L.A. mayor candidates spar in first televised debate
City Controller Wendy Greuel sought to discredit rival Kevin James at the first televised debate of candidates for mayor of Los Angeles on Saturday night, saying his former radio show was a “radical right-wing” program.
Greuel’s attack demonstrated the threat that James could pose to her candidacy if he succeeds in drawing support from conservative white voters in the San Fernando Valley, a key part of her political base.
“How can you possibly expect to be a credible or effective mayor, asking President Obama for help, when you spent years on a radio show, a radical right-wing radio show, talking and demonizing the president, calling him names, and even going on national television, comparing him to Neville Chamberlain?” Greuel asked James, alluding to the British prime minister known for appeasement of Nazi Germany in the 1930s.
James, a former federal prosecutor who used to host an AM-radio talk show on KRLA, is the least well-known of the four mayoral candidates who debated downtown at the Japanese American Cultural & Community Center on Saturday.
But Fred Davis, a prominent Republican ad consultant, has organized an independent committee that could spend heavily on James’ candidacy in the March 5 mayoral primary, elevating his stature in the race against Greuel and City Council members Eric Garcetti and Jan Perry.
In a city as strongly Democratic as Los Angeles, a serious challenge for James will be to minimize the impact of a YouTube video that shows him railing against Obama in a televised clash with MSNBC anchor Chris Matthews during the 2008 presidential campaign.
At the time, Obama was facing criticism for his willingness to meet with foreign adversaries. As a guest on Matthews’ show, James voiced support for President George W. Bush’s comment that negotiating with terrorists and radicals was akin to Chamberlain’s appeasement of the Nazis.
“I don't know who he was talking about for sure, Chris, but if he wasn't talking about Barack Obama, he should have been talking about Barack Obama,” James said. “I hope he was talking about Barack Obama.”
Responding to Greuel at the debate, James expressed regret for shouting at Matthews.
“The comparison with Neville Chamberlain was not a comparison that I made,” he said. “It wasn’t a great day at the office for me on national television, but it wasn’t a comparison I made.”
James also said he disagreed with Greuel’s description of his KRLA radio show.
Both candidates hope to make history in the election. Greuel, a former City Council member, would be the first woman to be mayor of Los Angeles. James, the lone Republican in the race, would be the city’s first openly gay mayor.
The debate, broadcast live on KABC and co-sponsored by the Los Angeles League of Conservation Voters, came as the four candidates are starting to introduce themselves to the many Los Angeles voters who know little or nothing about them. Voting by mail begins in just over seven weeks.
Garcetti, who represents the Hollywood, Silver Lake and Echo Park areas, used the debate to outline a plan to create 20,000 green jobs in Los Angeles.
“We don’t have to choose between jobs and the environment,” he said.

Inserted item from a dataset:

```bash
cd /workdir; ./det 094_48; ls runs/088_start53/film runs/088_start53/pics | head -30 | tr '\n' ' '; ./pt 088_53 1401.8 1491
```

Perry, whose district includes parts of downtown where new development has flourished in recent years, cast herself as a champion of job growth. “We have to make this city more business-friendly,” she said.
But both stayed above the fray as Greuel and James opened the more confrontational phase of a campaign that so far has illuminated few contrasts between the candidates.The debate focused mainly on the environment, with candidates taking turns describing themselves as champions of increasing public transit, fighting air pollution at Los Angeles Harbor, expanding the city’s network of parks and taking steps to address climate change.
A group of student demonstrators briefly interrupted the debate to protest the exclusion of Emanuel Pleitez, one of the mayoral candidates whose names will appear on the ballot but have not raised enough money to meet the conditions set by the sponsors for participating in the debate.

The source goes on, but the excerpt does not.